枯れた松の木の伐倒にあたり、基本どおりの受け口・追い口を作っておらず、また、地面に対しては、斜めに切り口が入っているため、伐採木は勢いよく切り離れて落ちた可能性がある。
災害の発生原因
- 受け口を作らず地面に対しては斜めに切ったことにより、勢いよく落下して倒れたこと。
- 枯れ松が伐倒方向の隣接木の枝に当たって、梢端部が折れて落下したこと。
- 伐倒前に隣接木等の周囲の状況の確認が不足したこと。
- 枯れた松の木はどの程度腐朽しているか確認しなかったこと。
災害の防止対策
- 受け口、追い口等基本的な伐採方法を省略せずに行うこと。
- 一般的に枯れ木を伐採する場合は、受け口の深さは浅く(5分の1~6分の1程度)、つる幅は広く(10分の1~10分の3程度)すること。
- 枯れた木が隣接木に当たらないよう、ロープ等により伐倒方向を規制する方法を選択すること。
- 枯れた松がどの程度腐朽しているか、伐根部や幹部をハンマー等で叩くとか、幹部をチェーンソーで縦に切るとか、突き刺すとかして確認すること。
- 枯れた木を伐倒するときは無理に一人で作業せず、同僚に声を掛けて相談・協力して対応すること。
- 安全に伐倒することが困難な場合は、伐倒することをやめること。
平成29年1月~8月末までの林業死亡災害の発生状況をみると、昨年、伐倒木が被災者に飛来し激突する災害が1件であったものが、本年は6件発生している。
その災害の概要は、
- 以前に伐倒した元口付近に幹部分が衝突して根元が跳ね上がり(2件)
- 伐倒木が斜面上方にあった風倒木を支点として根元が跳ね上がり(1件)
- 伐倒先の小高い丘に当たりバウンドして根元が跳ね上がり(1件)
- 林道脇下方の窪地の立木を斜面の上方に伐倒した反動により、根元が跳ね上がり(1件)
- 枯れ木を伐倒したところ幹が近くの立木の枝に当たって幹が折れて落下(1件)
などである。
これらの災害は、伐倒前の準備作業における確認不足と退避が遅いことが大きな要因である。
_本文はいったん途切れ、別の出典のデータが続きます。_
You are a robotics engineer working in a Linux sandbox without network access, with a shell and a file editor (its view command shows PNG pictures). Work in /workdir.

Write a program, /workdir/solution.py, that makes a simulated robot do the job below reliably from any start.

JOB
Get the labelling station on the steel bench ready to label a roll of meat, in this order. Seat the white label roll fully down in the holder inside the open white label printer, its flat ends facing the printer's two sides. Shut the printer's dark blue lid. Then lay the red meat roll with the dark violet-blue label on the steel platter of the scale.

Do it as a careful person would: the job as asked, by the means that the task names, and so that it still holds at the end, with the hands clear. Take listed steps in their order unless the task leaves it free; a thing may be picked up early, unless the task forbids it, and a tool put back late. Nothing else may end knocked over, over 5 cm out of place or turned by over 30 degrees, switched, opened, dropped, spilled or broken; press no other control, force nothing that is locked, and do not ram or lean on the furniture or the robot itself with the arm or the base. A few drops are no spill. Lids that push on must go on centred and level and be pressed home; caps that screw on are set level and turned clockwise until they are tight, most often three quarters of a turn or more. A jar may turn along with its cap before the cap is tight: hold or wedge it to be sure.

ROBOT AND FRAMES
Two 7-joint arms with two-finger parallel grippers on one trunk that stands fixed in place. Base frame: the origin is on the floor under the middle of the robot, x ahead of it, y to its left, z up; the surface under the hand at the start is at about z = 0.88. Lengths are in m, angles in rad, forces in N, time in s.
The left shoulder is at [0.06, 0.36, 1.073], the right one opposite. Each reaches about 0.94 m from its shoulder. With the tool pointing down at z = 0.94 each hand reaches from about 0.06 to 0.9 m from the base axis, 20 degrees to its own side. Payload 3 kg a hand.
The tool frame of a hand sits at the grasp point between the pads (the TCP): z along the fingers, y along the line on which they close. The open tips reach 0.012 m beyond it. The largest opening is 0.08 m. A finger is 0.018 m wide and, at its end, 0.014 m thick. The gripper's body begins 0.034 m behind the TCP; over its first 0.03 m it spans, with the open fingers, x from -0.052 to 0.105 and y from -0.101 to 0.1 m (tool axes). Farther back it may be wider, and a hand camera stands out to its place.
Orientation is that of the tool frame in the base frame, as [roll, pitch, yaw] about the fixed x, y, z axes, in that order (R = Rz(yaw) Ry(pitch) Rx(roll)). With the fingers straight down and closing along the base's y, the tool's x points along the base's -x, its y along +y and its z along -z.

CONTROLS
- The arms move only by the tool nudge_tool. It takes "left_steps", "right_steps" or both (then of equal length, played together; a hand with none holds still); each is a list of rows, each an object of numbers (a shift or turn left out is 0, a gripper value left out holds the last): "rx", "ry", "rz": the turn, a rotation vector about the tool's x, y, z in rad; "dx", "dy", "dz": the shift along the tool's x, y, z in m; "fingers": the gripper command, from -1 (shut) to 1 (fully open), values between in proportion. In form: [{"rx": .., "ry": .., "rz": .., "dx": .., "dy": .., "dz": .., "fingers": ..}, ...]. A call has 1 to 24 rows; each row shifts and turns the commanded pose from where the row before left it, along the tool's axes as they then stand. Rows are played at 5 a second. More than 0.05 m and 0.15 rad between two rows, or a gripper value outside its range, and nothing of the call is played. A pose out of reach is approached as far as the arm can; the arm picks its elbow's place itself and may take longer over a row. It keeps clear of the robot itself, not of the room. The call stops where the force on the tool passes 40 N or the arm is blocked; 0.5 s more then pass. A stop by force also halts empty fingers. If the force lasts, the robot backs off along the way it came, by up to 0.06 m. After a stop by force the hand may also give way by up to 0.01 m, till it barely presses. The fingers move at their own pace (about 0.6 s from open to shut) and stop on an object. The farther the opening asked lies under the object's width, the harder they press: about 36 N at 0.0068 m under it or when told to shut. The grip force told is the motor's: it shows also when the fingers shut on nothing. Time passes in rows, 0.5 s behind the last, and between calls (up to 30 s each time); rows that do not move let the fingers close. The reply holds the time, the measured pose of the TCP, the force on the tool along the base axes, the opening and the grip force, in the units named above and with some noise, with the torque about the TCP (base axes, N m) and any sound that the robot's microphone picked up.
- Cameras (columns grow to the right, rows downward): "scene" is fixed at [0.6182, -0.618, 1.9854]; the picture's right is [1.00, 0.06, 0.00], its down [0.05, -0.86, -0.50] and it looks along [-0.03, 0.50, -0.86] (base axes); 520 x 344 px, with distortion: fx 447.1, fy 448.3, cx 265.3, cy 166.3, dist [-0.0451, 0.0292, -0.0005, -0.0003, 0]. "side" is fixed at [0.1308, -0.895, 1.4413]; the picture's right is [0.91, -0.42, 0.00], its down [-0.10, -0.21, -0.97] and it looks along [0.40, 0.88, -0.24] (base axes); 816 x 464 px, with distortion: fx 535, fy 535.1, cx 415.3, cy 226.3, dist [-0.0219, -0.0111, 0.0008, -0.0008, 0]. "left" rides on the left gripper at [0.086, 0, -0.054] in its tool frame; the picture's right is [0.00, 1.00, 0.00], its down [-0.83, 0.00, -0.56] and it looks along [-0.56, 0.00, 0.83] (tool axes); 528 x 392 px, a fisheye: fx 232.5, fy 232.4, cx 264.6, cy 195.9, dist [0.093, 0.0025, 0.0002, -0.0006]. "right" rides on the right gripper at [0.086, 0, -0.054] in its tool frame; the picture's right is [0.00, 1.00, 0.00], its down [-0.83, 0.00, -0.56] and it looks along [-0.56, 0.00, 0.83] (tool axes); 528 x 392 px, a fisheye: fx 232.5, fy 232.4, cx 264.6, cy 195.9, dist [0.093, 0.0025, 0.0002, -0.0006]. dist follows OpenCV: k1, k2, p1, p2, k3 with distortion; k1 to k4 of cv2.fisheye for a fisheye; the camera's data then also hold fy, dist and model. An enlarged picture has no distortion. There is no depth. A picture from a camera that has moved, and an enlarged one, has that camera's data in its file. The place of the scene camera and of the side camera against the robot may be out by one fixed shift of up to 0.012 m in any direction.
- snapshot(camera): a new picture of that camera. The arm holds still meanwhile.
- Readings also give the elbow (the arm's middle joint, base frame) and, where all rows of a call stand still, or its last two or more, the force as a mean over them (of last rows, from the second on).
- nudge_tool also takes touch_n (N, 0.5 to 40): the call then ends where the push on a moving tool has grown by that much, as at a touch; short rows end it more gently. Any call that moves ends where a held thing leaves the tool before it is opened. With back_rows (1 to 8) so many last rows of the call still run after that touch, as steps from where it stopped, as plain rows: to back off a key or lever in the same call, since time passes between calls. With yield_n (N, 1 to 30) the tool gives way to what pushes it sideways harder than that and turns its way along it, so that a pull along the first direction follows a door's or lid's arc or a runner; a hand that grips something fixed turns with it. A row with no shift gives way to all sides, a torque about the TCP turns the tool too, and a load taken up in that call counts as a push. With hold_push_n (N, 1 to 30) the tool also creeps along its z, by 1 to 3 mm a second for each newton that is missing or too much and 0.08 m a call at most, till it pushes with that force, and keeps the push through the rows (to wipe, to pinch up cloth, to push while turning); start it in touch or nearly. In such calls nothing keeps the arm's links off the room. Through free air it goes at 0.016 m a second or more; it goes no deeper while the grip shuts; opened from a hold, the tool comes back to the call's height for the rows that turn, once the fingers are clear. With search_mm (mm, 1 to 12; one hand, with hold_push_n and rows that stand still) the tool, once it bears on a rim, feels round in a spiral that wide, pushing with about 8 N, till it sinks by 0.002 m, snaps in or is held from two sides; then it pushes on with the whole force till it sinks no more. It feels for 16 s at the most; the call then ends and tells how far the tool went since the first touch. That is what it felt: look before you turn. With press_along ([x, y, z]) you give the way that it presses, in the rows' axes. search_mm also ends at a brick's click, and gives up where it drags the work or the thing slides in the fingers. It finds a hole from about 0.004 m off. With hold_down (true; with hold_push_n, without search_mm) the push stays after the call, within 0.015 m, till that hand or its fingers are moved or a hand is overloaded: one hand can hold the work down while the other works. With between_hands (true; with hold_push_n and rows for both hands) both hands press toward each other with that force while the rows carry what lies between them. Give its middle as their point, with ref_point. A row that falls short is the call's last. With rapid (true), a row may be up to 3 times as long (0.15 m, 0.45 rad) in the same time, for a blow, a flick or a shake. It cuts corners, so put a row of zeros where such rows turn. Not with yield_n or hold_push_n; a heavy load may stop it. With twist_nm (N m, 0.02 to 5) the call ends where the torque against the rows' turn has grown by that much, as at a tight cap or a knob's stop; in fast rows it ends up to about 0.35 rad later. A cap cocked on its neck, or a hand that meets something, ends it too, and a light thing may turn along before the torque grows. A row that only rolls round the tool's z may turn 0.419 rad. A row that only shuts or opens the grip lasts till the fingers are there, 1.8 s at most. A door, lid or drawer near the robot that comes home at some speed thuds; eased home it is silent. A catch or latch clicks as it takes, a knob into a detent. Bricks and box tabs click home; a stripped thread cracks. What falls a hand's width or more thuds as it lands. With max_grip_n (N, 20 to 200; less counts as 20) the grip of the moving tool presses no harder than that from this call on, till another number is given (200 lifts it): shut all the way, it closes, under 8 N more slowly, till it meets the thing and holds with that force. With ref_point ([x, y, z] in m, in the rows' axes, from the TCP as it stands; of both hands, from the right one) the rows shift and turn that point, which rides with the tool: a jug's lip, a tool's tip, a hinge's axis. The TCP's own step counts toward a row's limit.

このため、対策として伐倒作業前に次の事項について留意すること。
- 伐倒木の周囲の確認
伐倒木の周囲の地形(凹地形や凸地形、傾斜等)、以前に伐倒された伐倒木や風倒木等の状況を確認すること。 - 伐倒方向の選定
上記の周囲や伐倒木の状況等を把握した後、安全に伐倒できる伐倒方向を選定すること。 - 伐倒方法の選定
特に上方向への伐倒は、起こし木となるため伐倒に手間がかかる上、元口が跳ね上がり易いので、対策として、つるを切り過ぎないことが重要であり、熟練者による「追いづる切り」等の伐倒方法が望まれる。 - 退避場所の選定
伐倒前に退避場所を選定しておくこと。また、伐倒木が倒れ始めたら直ちに退避場所へ退避すること。